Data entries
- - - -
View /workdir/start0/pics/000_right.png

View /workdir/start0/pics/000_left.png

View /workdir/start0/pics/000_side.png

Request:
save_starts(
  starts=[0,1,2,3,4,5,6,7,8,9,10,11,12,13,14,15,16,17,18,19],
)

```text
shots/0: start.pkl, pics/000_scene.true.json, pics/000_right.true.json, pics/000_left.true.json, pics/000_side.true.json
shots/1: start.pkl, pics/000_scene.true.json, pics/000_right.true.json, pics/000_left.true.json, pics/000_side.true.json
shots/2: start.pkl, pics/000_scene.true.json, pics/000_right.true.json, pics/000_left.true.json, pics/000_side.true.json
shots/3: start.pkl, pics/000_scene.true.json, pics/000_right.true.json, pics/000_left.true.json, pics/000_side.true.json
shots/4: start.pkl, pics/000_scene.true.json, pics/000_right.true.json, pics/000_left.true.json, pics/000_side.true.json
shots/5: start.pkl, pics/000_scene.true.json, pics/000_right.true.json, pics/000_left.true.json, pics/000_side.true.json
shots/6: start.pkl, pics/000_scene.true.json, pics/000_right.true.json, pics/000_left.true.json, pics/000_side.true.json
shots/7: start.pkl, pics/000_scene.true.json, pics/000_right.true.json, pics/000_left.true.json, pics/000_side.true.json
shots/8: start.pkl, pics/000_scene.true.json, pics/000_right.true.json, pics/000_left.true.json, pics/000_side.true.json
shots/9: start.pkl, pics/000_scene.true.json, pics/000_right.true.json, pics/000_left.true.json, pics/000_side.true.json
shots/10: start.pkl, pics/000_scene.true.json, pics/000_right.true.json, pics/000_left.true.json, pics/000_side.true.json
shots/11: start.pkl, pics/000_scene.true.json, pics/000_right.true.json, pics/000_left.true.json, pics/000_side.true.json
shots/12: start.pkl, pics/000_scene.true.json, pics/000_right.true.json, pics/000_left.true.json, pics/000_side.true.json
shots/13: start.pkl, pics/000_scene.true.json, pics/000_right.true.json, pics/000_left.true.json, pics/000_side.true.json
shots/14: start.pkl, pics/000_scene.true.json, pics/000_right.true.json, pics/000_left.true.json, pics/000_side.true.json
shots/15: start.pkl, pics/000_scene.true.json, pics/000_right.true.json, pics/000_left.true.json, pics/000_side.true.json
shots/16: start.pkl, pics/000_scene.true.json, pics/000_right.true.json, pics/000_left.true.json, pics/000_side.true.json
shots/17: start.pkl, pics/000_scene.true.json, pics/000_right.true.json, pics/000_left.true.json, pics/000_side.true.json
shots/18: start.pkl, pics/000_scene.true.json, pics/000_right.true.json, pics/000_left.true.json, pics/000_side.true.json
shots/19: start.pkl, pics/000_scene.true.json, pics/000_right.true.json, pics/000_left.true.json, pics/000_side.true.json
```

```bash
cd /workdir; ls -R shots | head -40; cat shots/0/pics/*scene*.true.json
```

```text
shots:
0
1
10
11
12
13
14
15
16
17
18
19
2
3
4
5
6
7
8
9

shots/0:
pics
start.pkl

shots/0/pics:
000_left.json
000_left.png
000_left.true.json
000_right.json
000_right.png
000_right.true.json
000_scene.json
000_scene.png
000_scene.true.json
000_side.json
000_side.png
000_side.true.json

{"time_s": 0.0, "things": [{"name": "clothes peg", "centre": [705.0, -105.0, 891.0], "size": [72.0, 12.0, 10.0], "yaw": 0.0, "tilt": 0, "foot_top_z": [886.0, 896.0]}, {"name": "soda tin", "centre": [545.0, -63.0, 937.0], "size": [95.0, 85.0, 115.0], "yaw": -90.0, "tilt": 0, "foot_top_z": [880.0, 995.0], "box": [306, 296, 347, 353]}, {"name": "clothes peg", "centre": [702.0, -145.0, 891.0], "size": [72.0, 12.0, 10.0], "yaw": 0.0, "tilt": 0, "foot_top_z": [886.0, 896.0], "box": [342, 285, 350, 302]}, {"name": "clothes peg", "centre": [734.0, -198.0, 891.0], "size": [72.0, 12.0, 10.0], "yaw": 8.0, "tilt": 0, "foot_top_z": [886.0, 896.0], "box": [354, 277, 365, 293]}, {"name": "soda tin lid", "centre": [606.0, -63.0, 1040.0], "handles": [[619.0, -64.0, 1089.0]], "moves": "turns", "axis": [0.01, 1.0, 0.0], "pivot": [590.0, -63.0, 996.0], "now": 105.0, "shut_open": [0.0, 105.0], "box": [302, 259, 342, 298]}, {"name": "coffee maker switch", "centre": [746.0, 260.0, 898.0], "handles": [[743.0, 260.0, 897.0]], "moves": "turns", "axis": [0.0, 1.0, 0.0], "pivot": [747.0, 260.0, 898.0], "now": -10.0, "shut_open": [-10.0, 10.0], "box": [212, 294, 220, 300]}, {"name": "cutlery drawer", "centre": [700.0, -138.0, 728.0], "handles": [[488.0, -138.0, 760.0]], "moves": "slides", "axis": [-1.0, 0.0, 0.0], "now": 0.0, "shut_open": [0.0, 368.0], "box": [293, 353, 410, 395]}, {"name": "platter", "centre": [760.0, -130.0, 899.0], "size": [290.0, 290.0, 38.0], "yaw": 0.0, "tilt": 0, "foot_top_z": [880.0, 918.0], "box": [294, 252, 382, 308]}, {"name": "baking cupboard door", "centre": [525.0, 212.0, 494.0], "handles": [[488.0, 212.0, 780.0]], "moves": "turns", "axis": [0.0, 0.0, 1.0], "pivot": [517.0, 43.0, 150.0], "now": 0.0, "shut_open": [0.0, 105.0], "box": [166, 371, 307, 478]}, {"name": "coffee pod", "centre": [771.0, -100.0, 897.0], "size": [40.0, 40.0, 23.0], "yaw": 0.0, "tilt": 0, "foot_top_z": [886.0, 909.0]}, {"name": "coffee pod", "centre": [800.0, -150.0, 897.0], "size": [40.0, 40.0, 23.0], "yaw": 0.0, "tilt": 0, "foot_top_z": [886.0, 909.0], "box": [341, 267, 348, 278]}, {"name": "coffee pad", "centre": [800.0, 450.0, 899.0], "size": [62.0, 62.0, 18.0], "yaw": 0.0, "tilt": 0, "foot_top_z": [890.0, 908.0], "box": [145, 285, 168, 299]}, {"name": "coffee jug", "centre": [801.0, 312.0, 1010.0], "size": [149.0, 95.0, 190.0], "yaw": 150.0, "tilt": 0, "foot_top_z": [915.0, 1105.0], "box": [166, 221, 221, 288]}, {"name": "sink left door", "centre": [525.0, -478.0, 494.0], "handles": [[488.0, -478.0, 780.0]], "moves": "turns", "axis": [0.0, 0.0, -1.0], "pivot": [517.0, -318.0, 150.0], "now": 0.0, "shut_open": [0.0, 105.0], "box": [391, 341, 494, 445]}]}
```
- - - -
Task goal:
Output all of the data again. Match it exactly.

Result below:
View /workdir/start0/pics/000_right.png

View /workdir/start0/pics/000_left.png

View /workdir/start0/pics/000_side.png

Request:
save_starts(
  starts=[0,1,2,3,4,5,6,7,8,9,10,11,12,13,14,15,16,17,18,19],
)

```text
shots/0: start.pkl, pics/000_scene.true.json, pics/000_right.true.json, pics/000_left.true.json, pics/000_side.true.json
shots/1: start.pkl, pics/000_scene.true.json, pics/000_right.true.json, pics/000_left.true.json, pics/000_side.true.json
shots/2: start.pkl, pics/000_scene.true.json, pics/000_right.true.json, pics/000_left.true.json, pics/000_side.true.json
shots/3: start.pkl, pics/000_scene.true.json, pics/000_right.true.json, pics/000_left.true.json, pics/000_side.true.json
shots/4: start.pkl, pics/000_scene.true.json, pics/000_right.true.json, pics/000_left.true.json, pics/000_side.true.json
shots/5: start.pkl, pics/000_scene.true.json, pics/000_right.true.json, pics/000_left.true.json, pics/000_side.true.json
shots/6: start.pkl, pics/000_scene.true.json, pics/000_right.true.json, pics/000_left.true.json, pics/000_side.true.json
shots/7: start.pkl, pics/000_scene.true.json, pics/000_right.true.json, pics/000_left.true.json, pics/000_side.true.json
shots/8: start.pkl, pics/000_scene.true.json, pics/000_right.true.json, pics/000_left.true.json, pics/000_side.true.json
shots/9: start.pkl, pics/000_scene.true.json, pics/000_right.true.json, pics/000_left.true.json, pics/000_side.true.json
shots/10: start.pkl, pics/000_scene.true.json, pics/000_right.true.json, pics/000_left.true.json, pics/000_side.true.json
shots/11: start.pkl, pics/000_scene.true.json, pics/000_right.true.json, pics/000_left.true.json, pics/000_side.true.json
shots/12: start.pkl, pics/000_scene.true.json, pics/000_right.true.json, pics/000_left.true.json, pics/000_side.true.json
shots/13: start.pkl, pics/000_scene.true.json, pics/000_right.true.json, pics/000_left.true.json, pics/000_side.true.json
shots/14: start.pkl, pics/000_scene.true.json, pics/000_right.true.json, pics/000_left.true.json, pics/000_side.true.json
shots/15: start.pkl, pics/000_scene.true.json, pics/000_right.true.json, pics/000_left.true.json, pics/000_side.true.json
shots/16: start.pkl, pics/000_scene.true.json, pics/000_right.true.json, pics/000_left.true.json, pics/000_side.true.json
shots/17: start.pkl, pics/000_scene.true.json, pics/000_right.true.json, pics/000_left.true.json, pics/000_side.true.json
shots/18: start.pkl, pics/000_scene.true.json, pics/000_right.true.json, pics/000_left.true.json, pics/000_side.true.json
shots/19: start.pkl, pics/000_scene.true.json, pics/000_right.true.json, pics/000_left.true.json, pics/000_side.true.json
```

```bash
cd /workdir; ls -R shots | head -40; cat shots/0/pics/*scene*.true.json
```

```text
shots:
0
1
10
11
12
13
14
15
16
17
18
19
2
3
4
5
6
7
8
9

shots/0:
pics
start.pkl

shots/0/pics:
000_left.json
000_left.png
000_left.true.json
000_right.json
000_right.png
000_right.true.json
000_scene.json
000_scene.png
000_scene.true.json
000_side.json
000_side.png
000_side.true.json

{"time_s": 0.0, "things": [{"name": "clothes peg", "centre": [705.0, -105.0, 891.0], "size": [72.0, 12.0, 10.0], "yaw": 0.0, "tilt": 0, "foot_top_z": [886.0, 896.0]}, {"name": "soda tin", "centre": [545.0, -63.0, 937.0], "size": [95.0, 85.0, 115.0], "yaw": -90.0, "tilt": 0, "foot_top_z": [880.0, 995.0], "box": [306, 296, 347, 353]}, {"name": "clothes peg", "centre": [702.0, -145.0, 891.0], "size": [72.0, 12.0, 10.0], "yaw": 0.0, "tilt": 0, "foot_top_z": [886.0, 896.0], "box": [342, 285, 350, 302]}, {"name": "clothes peg", "centre": [734.0, -198.0, 891.0], "size": [72.0, 12.0, 10.0], "yaw": 8.0, "tilt": 0, "foot_top_z": [886.0, 896.0], "box": [354, 277, 365, 293]}, {"name": "soda tin lid", "centre": [606.0, -63.0, 1040.0], "handles": [[619.0, -64.0, 1089.0]], "moves": "turns", "axis": [0.01, 1.0, 0.0], "pivot": [590.0, -63.0, 996.0], "now": 105.0, "shut_open": [0.0, 105.0], "box": [302, 259, 342, 298]}, {"name": "coffee maker switch", "centre": [746.0, 260.0, 898.0], "handles": [[743.0, 260.0, 897.0]], "moves": "turns", "axis": [0.0, 1.0, 0.0], "pivot": [747.0, 260.0, 898.0], "now": -10.0, "shut_open": [-10.0, 10.0], "box": [212, 294, 220, 300]}, {"name": "cutlery drawer", "centre": [700.0, -138.0, 728.0], "handles": [[488.0, -138.0, 760.0]], "moves": "slides", "axis": [-1.0, 0.0, 0.0], "now": 0.0, "shut_open": [0.0, 368.0], "box": [293, 353, 410, 395]}, {"name": "platter", "centre": [760.0, -130.0, 899.0], "size": [290.0, 290.0, 38.0], "yaw": 0.0, "tilt": 0, "foot_top_z": [880.0, 918.0], "box": [294, 252, 382, 308]}, {"name": "baking cupboard door", "centre": [525.0, 212.0, 494.0], "handles": [[488.0, 212.0, 780.0]], "moves": "turns", "axis": [0.0, 0.0, 1.0], "pivot": [517.0, 43.0, 150.0], "now": 0.0, "shut_open": [0.0, 105.0], "box": [166, 371, 307, 478]}, {"name": "coffee pod", "centre": [771.0, -100.0, 897.0], "size": [40.0, 40.0, 23.0], "yaw": 0.0, "tilt": 0, "foot_top_z": [886.0, 909.0]}, {"name": "coffee pod", "centre": [800.0, -150.0, 897.0], "size": [40.0, 40.0, 23.0], "yaw": 0.0, "tilt": 0, "foot_top_z": [886.0, 909.0], "box": [341, 267, 348, 278]}, {"name": "coffee pad", "centre": [800.0, 450.0, 899.0], "size": [62.0, 62.0, 18.0], "yaw": 0.0, "tilt": 0, "foot_top_z": [890.0, 908.0], "box": [145, 285, 168, 299]}, {"name": "coffee jug", "centre": [801.0, 312.0, 1010.0], "size": [149.0, 95.0, 190.0], "yaw": 150.0, "tilt": 0, "foot_top_z": [915.0, 1105.0], "box": [166, 221, 221, 288]}, {"name": "sink left door", "centre": [525.0, -478.0, 494.0], "handles": [[488.0, -478.0, 780.0]], "moves": "turns", "axis": [0.0, 0.0, -1.0], "pivot": [517.0, -318.0, 150.0], "now": 0.0, "shut_open": [0.0, 105.0], "box": [391, 341, 494, 445]}]}
```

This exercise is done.